Ahora que se plantea abolir las corridas de toros por referéndum, yo, como ciudadano de a pie, pido añadir una pregunta a favor del pobre pavo cuya tragedia es mucho más humillante que la del toro, animal que goza de gran prestigio desde la Antiguedad pues es símbolo de belleza, de fuerza natural, de potencia sexual, obstinación y coraje. Todo ello antes de saltar a la arena donde muere cruel pero espectacularmente, eternizado por las cámaras, dando guerra hasta el final y cargándose eventualmente a alguno de esos bichos con trajes de luces que se le ponen delante, y hasta siendo indultado si el populismo contagia a la autoridad, en cuyo caso pasa a cubrir apetitosas vacas por el resto de sus taurinos días.
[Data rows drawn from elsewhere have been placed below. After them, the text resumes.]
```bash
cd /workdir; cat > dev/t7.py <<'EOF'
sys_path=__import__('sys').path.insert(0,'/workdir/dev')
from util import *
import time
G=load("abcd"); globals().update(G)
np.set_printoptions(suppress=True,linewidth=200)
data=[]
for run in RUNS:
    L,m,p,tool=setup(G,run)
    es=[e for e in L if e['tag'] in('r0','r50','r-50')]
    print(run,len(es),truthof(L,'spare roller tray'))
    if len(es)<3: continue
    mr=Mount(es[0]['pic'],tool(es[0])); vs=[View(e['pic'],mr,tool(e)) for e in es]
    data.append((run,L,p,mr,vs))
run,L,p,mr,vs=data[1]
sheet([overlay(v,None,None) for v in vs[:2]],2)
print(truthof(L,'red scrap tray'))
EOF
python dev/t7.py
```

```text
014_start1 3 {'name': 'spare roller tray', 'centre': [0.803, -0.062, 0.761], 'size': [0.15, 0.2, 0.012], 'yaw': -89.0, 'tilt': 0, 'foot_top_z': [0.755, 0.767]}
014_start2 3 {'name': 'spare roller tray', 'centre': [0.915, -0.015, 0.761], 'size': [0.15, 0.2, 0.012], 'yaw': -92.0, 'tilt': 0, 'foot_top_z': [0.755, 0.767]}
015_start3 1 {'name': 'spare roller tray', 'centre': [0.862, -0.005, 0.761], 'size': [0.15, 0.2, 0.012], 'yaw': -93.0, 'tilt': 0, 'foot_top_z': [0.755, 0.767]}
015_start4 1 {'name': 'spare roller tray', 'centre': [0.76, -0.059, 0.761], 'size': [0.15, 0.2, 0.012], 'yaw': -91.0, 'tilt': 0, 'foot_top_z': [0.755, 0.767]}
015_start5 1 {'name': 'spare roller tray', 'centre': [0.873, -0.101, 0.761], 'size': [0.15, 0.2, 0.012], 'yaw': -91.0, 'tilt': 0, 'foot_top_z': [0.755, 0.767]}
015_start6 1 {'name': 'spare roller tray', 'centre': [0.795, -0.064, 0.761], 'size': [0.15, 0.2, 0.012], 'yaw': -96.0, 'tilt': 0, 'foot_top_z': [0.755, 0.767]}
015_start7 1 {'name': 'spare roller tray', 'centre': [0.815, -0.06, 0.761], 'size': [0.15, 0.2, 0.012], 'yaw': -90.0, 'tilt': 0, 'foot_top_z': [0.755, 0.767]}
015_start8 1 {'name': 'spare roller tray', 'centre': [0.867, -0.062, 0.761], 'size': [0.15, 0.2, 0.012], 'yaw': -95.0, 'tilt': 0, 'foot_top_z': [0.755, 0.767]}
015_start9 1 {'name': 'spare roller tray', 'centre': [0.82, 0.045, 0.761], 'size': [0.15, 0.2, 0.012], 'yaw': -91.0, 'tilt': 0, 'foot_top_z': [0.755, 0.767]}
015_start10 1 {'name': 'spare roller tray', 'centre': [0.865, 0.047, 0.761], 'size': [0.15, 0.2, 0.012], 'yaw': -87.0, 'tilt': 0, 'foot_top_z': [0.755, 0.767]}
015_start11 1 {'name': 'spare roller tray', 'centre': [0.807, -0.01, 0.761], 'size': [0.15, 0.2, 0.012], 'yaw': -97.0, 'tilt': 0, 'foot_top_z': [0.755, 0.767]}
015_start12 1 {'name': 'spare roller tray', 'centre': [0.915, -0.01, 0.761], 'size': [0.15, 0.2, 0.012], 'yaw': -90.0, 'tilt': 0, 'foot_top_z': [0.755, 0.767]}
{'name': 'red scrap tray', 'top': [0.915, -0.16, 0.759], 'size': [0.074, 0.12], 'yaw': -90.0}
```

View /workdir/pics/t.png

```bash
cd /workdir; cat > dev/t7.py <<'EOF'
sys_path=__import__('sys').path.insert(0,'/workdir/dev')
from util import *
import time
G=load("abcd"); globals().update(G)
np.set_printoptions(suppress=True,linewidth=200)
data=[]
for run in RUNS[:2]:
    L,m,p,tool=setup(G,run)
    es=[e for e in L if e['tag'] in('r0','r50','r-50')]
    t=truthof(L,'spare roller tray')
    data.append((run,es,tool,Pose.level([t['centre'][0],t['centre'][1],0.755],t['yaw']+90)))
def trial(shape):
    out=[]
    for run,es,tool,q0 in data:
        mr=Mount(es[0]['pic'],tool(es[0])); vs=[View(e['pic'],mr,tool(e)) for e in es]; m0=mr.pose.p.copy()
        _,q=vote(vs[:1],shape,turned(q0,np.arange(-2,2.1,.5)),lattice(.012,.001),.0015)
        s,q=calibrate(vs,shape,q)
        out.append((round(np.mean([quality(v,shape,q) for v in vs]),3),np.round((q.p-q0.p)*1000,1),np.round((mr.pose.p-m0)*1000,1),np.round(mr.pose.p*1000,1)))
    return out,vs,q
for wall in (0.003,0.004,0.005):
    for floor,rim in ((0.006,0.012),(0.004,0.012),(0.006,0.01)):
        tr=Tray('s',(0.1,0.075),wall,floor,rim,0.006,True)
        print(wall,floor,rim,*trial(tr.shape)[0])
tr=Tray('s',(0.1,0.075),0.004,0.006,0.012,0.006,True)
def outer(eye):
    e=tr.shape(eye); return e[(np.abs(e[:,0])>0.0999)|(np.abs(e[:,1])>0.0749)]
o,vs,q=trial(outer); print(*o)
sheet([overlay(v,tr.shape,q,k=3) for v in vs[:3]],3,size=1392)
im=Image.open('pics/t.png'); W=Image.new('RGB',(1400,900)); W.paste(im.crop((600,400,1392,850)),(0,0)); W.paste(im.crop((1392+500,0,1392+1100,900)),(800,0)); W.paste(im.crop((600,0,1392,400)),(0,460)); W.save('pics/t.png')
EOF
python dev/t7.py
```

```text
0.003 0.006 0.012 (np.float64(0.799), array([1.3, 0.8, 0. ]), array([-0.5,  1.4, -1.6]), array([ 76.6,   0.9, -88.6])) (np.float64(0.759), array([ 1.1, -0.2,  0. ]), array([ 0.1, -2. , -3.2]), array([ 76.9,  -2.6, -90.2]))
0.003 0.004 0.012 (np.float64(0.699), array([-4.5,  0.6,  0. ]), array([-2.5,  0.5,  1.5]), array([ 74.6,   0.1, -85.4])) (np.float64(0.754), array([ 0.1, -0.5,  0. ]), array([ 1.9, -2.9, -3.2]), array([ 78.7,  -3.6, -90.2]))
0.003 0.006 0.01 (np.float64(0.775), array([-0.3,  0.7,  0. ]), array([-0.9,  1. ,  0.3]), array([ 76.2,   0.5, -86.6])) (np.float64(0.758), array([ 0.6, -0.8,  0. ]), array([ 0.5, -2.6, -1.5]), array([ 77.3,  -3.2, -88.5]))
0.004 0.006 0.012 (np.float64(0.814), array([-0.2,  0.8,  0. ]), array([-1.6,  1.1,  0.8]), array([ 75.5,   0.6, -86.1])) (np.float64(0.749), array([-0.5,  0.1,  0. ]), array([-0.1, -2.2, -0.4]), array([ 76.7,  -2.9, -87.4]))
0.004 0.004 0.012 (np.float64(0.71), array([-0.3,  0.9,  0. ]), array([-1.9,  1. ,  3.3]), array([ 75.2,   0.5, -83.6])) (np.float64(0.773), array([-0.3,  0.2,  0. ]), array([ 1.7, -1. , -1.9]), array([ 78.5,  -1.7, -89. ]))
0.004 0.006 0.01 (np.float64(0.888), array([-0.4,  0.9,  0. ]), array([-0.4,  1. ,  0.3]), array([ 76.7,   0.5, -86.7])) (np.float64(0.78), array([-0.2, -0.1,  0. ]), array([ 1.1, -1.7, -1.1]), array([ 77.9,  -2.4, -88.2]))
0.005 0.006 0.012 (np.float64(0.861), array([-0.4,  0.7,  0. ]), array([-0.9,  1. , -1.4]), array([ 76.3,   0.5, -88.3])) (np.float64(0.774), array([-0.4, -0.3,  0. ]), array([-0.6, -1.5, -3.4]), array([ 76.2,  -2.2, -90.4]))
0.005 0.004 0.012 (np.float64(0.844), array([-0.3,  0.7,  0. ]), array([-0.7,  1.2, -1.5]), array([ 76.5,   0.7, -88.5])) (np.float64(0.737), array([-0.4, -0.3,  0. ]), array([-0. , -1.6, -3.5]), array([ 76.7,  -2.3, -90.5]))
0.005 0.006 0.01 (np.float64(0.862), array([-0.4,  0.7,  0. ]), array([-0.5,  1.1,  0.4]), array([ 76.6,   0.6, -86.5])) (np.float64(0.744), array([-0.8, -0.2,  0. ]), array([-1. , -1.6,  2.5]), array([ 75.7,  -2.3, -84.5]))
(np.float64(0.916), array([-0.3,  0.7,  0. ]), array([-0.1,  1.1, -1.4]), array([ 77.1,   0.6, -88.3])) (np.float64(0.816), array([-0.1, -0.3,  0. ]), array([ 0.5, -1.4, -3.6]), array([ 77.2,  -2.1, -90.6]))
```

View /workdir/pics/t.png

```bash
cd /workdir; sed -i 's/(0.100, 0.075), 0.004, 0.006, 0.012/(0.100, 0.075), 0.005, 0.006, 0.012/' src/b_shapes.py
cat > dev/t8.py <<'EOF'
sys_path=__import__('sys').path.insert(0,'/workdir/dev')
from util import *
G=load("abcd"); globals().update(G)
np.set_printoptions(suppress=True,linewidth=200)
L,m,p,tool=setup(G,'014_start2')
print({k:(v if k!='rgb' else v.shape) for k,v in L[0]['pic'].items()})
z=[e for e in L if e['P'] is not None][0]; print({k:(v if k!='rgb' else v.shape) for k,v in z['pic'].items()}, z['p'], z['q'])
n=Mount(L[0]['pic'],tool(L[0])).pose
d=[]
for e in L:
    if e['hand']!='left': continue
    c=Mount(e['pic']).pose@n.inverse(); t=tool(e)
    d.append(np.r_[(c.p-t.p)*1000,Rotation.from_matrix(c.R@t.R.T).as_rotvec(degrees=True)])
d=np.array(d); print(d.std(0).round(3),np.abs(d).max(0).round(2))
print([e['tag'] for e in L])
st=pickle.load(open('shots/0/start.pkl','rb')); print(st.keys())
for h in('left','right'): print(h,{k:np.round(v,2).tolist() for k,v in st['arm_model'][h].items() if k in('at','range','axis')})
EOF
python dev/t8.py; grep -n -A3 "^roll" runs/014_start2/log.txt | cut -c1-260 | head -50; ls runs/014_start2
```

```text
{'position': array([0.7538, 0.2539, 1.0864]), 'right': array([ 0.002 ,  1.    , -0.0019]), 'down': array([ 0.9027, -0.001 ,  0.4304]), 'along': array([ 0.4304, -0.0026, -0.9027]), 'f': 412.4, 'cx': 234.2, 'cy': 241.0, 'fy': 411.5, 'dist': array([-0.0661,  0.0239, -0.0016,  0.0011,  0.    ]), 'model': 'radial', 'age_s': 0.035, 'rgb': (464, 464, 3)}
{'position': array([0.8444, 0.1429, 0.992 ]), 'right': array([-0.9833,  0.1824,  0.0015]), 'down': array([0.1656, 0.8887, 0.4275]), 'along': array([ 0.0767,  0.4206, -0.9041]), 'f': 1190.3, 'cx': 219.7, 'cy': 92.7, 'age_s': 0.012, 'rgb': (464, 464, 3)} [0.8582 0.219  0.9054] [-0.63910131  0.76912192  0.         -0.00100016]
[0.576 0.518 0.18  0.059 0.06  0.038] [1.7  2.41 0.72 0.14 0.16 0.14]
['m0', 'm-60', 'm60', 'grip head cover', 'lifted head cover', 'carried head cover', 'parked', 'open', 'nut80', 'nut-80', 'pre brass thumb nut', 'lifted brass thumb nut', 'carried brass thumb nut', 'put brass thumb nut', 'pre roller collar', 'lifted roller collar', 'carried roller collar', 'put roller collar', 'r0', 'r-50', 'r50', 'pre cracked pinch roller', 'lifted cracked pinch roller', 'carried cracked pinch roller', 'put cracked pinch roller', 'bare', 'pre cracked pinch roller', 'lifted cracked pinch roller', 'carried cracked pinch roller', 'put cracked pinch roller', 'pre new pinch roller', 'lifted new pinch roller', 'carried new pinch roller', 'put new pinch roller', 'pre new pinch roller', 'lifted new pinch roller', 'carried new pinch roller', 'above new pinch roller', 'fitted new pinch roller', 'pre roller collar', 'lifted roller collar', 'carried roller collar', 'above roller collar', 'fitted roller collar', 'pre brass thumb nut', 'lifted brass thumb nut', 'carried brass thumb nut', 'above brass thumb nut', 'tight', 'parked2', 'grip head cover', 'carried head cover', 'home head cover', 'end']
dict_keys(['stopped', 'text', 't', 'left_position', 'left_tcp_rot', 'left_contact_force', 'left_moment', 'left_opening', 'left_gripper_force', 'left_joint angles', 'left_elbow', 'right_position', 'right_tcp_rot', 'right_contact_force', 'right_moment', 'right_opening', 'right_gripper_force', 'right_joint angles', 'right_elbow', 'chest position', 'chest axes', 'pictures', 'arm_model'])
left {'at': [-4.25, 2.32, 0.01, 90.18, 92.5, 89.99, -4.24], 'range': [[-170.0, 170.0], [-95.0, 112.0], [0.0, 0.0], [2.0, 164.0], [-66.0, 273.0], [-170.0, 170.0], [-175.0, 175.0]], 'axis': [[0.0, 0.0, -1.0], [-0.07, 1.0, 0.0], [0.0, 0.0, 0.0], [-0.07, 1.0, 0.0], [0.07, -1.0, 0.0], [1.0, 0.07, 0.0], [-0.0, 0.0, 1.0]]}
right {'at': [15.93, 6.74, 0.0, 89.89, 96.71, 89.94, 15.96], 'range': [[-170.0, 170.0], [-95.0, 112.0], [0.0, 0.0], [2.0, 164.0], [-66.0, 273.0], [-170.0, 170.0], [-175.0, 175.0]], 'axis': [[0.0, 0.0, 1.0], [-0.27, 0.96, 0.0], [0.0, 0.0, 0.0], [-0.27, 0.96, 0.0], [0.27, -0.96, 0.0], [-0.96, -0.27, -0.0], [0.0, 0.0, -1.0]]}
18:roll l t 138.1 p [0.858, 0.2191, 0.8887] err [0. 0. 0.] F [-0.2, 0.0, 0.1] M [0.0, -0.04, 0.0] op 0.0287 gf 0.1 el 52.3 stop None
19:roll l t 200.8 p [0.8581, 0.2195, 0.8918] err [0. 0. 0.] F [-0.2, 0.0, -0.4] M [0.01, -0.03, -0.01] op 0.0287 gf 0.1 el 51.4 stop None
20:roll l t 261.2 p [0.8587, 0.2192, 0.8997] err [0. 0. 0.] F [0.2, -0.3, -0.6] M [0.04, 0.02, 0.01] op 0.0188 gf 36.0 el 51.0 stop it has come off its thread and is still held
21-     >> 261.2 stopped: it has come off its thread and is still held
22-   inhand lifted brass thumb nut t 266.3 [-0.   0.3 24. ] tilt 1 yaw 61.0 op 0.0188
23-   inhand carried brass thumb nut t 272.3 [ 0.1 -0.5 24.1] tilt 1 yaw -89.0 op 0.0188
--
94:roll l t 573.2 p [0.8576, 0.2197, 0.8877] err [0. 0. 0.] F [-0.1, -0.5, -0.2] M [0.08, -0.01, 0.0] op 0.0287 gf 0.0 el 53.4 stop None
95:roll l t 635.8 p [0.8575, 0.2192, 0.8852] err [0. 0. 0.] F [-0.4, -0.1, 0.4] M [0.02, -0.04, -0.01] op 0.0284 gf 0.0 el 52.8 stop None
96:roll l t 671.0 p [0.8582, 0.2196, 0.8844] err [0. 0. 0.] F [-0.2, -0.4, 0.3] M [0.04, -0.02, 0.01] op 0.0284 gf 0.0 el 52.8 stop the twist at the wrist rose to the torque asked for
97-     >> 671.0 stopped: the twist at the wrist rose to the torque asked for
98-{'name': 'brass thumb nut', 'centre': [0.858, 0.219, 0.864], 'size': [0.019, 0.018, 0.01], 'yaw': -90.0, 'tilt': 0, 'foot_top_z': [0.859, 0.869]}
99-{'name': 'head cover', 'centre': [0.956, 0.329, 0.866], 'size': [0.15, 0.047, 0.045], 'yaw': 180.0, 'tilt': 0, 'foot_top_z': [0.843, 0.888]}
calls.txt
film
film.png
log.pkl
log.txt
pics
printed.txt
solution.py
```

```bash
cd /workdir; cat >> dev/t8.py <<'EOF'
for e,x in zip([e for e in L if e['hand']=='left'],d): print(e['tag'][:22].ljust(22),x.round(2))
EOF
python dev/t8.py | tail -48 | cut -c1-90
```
El pavo, en cambio, tiene mala imagen y es símbolo de algo tonto, aburrido, ostentoso y hasta ridículo como su moco colorado. Solo recordando frases de mis tiempos colegiales: cuando nadie sacaba a bailar a una chica, ella estaba “comiendo pavo”; si alguien se metía a una fiesta sin ser invitado andaba “de pavo”; cuando nos íbamos a jugar pelota a la playa en vez de ir a clases estábamos “echándonos la pava”. Desde siempre, alguien fatuo y vanidoso que alardea de sí mismo anda “pavoneándose” o “inflado como un pavo”. Y cuando algo es importante decimos por contraste que “no es moco de pavo”, solo comparable a no ser “pelo de cochino”.
En inglés, el pobre lleva el nombre de turkey que se aplicaba a la gallina de Guinea que iba por Turquía a Londres, doble error, así como nuestro sombrero de paja agarró el nombre de ‘Panama hat’ al pasar por el itsmo. Pero en jerga gringa un ‘turquey’ es una persona inepta o indeseable. Y cuando fracasa una pieza de teatro en Broadway eso también es un ‘turkey’. Por si fuera poco, un ‘turkey vulture’ es un vulgar gallinazo. Difícil tener peor imagen. Para colmo, cada vez que su primo, el pavo real, despliega esa cola fantástica se le jode la autoestima.
Una vez en el corral, lo ceban unos días, lo emborrachan y lo cuelgan patas arriba para que chorree la sangre cuando le hunden el cuchillo en el oído y pasa a hornearse durante horas. Cero fotos, mucha sangre, cero olés.
El lector astuto pensará que algo se esconde detrás de tanta filantropía plumífera.
En efecto, así como el Gobierno incluye las corridas en el referéndum para contaminar con la violencia a “la burguesía quiteña”, yo añado mi pregunta porque detesto la pechuga de pavo, que debo ingerir en repetidas cenas cada fin de año, esa pulpa blancuzca y desabrida a la que para remate se unta jalea de cranberry.
Mi consigna es volver a los buñuelos, los tamales y el pernil que se comía antes de que aterrizara en nuestras mesas navideñas esa ave imperialista.
¡Felices Navidades sin pavo, sin vacas y sin burguesía quiteña!